Ce Dictionnaire aux accents souvent drôles n’est-il pas une façon, pour le policier observateur et avide de témoigner, de s’inscrire pleinement dans une période intellectuelle (positivisme, naturalisme…), assoiffée de précision ?

Bruno Fuligni : Gronfier ne revendique pas de telles influences intellectuelles, mais en homme de son temps, il est en effet influencé par elles et suit, sans peut-être s’en rendre compte, une démarche scientifique. Il y a de l’anthropologue en ce commissaire, qui observe, classe, analyse avec très peu de jugements de valeur et cherche à dégager des lois générales. Le miracle, c’est qu’il y parvient sans sacrifier l’anecdote, le pittoresque, de sorte que son dictionnaire tient aussi du récit de voyage – un voyage à travers les bas-fonds.
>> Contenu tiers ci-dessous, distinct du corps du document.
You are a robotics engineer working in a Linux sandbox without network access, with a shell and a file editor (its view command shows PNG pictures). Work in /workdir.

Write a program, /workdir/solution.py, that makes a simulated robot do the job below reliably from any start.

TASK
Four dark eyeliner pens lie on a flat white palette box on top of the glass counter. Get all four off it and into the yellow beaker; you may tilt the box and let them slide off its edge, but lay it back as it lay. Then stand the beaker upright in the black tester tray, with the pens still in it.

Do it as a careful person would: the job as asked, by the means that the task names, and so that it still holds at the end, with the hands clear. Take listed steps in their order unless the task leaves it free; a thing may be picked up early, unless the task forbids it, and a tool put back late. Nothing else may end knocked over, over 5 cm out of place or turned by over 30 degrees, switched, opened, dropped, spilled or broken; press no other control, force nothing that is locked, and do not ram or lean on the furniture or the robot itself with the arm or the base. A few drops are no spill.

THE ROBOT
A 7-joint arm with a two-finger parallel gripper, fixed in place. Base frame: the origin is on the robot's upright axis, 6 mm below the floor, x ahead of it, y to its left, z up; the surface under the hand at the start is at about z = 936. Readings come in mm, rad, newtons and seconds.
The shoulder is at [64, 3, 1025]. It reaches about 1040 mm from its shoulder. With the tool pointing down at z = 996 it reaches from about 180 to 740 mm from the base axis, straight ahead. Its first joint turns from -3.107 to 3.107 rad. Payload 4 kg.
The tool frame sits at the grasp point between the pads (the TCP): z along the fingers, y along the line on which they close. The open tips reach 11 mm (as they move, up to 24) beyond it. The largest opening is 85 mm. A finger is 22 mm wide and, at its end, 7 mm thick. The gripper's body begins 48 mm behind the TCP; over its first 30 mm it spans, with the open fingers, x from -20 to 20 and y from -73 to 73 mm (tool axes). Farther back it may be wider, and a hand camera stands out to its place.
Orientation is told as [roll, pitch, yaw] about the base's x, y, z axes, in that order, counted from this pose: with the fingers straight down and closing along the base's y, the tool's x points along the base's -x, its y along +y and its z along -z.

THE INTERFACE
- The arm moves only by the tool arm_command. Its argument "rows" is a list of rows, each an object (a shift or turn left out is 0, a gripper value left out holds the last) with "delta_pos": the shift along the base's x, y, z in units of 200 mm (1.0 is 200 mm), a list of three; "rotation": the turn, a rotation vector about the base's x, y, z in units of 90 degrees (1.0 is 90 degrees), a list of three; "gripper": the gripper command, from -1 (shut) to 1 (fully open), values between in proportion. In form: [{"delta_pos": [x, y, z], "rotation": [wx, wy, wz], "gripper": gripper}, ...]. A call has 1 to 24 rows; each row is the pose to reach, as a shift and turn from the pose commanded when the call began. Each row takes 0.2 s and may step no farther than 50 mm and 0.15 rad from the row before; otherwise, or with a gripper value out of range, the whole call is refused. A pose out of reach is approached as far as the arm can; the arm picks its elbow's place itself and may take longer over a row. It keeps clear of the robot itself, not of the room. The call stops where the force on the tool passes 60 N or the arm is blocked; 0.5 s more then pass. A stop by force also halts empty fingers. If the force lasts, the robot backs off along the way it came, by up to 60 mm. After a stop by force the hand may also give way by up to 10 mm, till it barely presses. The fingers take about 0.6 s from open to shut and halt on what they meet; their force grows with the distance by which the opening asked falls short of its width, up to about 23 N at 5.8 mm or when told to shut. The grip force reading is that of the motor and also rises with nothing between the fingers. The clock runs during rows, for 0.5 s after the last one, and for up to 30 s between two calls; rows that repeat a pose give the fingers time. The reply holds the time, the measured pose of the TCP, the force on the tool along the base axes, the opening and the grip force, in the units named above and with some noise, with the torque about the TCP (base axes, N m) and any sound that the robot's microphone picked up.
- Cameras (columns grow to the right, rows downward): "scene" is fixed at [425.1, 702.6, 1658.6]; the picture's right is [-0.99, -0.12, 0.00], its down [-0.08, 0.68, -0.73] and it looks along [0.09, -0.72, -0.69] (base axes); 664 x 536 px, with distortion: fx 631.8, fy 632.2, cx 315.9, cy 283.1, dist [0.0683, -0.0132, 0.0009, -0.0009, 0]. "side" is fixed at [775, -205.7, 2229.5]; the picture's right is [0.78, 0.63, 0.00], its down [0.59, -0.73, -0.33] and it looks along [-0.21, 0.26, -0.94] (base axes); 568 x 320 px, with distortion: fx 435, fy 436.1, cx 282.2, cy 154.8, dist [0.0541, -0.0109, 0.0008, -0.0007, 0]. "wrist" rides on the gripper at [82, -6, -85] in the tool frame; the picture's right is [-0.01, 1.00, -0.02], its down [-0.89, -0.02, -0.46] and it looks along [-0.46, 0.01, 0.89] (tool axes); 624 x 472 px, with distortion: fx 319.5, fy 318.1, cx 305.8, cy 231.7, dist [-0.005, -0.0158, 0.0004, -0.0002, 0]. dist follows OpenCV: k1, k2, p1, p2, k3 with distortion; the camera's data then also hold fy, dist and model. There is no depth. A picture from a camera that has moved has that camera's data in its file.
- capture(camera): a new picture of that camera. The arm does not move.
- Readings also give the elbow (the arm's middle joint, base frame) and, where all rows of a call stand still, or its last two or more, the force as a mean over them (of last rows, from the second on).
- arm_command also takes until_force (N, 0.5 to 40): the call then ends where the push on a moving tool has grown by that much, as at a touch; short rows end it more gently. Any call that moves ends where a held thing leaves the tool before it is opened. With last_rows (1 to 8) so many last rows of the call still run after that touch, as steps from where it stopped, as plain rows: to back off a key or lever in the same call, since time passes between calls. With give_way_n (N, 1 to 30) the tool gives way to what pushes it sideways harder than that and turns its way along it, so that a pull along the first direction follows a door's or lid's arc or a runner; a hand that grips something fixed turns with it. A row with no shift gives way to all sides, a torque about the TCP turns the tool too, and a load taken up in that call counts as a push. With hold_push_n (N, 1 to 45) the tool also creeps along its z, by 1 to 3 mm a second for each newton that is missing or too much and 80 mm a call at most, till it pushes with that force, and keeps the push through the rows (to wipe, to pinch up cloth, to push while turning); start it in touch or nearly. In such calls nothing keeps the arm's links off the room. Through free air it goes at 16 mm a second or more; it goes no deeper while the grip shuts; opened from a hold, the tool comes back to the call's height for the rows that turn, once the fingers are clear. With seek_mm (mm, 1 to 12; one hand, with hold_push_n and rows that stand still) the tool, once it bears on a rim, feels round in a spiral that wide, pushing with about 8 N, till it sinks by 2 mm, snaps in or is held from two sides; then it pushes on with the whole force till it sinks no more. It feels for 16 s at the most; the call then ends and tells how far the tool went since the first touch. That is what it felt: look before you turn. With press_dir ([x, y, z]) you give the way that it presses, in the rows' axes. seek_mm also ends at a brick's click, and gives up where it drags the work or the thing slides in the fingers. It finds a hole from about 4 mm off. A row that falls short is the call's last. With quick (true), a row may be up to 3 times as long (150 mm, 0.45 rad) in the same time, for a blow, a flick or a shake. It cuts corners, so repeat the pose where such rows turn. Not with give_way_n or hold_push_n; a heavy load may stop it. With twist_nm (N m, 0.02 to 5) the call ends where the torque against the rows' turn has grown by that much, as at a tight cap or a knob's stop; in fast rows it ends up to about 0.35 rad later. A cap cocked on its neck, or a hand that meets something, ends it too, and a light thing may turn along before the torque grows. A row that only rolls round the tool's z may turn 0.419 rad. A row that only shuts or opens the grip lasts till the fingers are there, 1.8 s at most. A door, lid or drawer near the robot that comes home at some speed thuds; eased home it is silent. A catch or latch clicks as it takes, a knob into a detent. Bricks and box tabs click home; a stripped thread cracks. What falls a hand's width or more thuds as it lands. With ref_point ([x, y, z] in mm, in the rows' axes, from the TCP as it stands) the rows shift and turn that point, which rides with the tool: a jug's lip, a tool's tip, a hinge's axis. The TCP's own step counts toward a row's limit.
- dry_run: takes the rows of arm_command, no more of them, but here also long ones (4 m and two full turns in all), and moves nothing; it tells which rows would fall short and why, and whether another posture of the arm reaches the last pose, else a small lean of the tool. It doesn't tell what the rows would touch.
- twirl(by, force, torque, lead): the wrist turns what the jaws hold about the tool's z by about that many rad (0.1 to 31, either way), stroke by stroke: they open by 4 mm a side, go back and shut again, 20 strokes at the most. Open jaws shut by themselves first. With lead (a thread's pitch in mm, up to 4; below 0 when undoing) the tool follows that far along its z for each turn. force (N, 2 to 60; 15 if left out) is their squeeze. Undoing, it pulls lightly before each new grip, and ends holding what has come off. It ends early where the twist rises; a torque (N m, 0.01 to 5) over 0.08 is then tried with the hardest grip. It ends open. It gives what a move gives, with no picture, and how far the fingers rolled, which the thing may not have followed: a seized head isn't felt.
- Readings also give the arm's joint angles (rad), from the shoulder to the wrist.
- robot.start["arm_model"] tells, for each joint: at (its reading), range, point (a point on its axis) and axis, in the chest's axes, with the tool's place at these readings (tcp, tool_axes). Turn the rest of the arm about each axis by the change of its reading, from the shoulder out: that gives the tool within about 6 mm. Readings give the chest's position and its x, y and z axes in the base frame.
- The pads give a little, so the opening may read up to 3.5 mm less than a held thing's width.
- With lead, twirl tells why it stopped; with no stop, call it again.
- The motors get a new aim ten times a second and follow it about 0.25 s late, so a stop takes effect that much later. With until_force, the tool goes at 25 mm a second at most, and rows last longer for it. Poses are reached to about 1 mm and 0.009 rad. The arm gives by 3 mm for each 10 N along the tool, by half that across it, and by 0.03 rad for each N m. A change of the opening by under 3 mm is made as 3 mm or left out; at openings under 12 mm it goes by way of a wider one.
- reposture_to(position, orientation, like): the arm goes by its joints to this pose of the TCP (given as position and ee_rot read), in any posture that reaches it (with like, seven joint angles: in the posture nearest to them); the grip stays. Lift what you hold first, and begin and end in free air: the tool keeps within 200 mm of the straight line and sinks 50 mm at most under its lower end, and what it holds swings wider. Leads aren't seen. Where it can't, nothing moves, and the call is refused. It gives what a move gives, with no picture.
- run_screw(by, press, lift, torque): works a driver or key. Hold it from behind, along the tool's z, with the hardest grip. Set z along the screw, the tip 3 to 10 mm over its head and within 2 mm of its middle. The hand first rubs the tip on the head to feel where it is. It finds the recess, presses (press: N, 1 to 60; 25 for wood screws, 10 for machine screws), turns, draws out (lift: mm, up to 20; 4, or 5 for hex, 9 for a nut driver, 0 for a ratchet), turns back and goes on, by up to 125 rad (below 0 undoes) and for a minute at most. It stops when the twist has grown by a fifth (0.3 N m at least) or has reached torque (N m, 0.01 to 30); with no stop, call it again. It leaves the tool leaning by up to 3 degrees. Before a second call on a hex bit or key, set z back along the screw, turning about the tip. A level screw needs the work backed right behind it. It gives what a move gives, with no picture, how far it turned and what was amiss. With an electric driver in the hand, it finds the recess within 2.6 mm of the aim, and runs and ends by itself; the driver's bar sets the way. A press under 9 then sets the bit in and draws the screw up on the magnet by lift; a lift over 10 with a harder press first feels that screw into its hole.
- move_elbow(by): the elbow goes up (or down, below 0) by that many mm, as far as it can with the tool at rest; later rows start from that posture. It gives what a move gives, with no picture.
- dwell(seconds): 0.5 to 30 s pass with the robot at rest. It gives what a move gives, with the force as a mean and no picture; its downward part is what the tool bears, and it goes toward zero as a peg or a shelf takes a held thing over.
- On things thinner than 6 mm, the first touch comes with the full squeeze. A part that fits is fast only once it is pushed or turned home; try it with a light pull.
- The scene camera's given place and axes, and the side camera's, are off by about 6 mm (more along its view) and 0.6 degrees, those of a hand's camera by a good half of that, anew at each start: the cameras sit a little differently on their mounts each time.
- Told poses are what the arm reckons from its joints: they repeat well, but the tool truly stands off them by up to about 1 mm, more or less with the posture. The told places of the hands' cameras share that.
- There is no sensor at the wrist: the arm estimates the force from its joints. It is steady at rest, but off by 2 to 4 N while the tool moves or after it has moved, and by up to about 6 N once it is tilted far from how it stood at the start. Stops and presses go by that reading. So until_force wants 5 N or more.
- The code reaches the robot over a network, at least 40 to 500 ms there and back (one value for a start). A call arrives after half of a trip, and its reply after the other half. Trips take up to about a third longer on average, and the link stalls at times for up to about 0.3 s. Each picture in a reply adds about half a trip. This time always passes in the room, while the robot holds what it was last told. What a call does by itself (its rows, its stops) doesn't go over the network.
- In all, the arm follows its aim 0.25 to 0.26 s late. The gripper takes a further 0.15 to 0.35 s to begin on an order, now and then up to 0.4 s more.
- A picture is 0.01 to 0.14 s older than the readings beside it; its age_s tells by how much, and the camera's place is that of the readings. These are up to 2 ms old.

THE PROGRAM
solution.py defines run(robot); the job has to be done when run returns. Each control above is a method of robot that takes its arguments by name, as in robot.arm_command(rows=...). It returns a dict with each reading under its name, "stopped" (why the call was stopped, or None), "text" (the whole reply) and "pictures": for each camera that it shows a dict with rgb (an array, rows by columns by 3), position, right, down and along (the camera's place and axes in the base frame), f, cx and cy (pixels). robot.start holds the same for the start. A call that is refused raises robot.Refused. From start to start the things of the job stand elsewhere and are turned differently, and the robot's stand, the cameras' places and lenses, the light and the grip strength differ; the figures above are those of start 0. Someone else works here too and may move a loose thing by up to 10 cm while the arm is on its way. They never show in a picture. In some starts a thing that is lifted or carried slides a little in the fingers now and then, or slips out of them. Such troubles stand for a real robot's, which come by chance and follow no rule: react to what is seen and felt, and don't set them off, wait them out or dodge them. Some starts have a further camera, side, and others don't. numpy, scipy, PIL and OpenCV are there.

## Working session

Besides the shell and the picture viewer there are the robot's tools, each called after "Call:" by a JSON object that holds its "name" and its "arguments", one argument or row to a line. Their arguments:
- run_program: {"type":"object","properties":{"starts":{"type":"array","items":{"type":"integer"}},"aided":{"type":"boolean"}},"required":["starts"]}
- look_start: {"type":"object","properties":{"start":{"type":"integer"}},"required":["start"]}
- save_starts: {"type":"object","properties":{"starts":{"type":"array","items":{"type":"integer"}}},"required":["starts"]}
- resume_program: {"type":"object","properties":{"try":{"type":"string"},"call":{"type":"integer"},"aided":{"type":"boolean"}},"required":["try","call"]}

Parfois dans la narration des faits, la prose – poétique – de Gronfier fait songer à celle d’un émule de Zola ou Goncourt, comme à « Foire au pain d’épices »…

Bruno Fuligni : L’influence du naturalisme est sensible, mais elle se mêle aux réminiscences du roman-feuilleton et n’exclut pas de petites pointes d’humour perfide. Il s’agit bien d’une œuvre, très singulière, et non d’un simple document d’histoire.

Il fait revivre également de pittoresques et surprenants métiers comme les « Crieurs », les « Lutteurs », et les « Désinfecteurs »…

Bruno Fuligni : Il nous montre aussi la « Halle aux faits-divers », les « fabriques de culs-de-jatte », la « femme-boîte-aux-lettres », les « rastaquouères pour femmes », sans oublier l’univers des tricheurs professionnels qui grappillent quelques sous au bonneteau, à la « bourguignotte » ou à la « boule orientale »…

« Mendicité » est un petit morceau d’anthologie à lui tout seul. Quant au « tricorne des Gendarmes », il nous replonge dans le monde d’Ubu !

Bruno Fuligni : Ce sont quelques-uns de ces moments de grâce. Référence pour référence, Gronfier me fait penser à un Bouvard qui n’aurait pas rencontré son Pécuchet. Il écrit, dans son coin, avec une volonté encyclopédique, bizarrement appliqué à un sujet qui ne s’y prêtait guère à l’époque. Car il est mort huit ans trop tôt, avant que les amours de Casque d’Or mettent les « apaches » à la mode.

La publication de ce riche document a-t-elle contribué à transmettre des informations inédites sur le fonctionnement de la police au XIXe siècle ?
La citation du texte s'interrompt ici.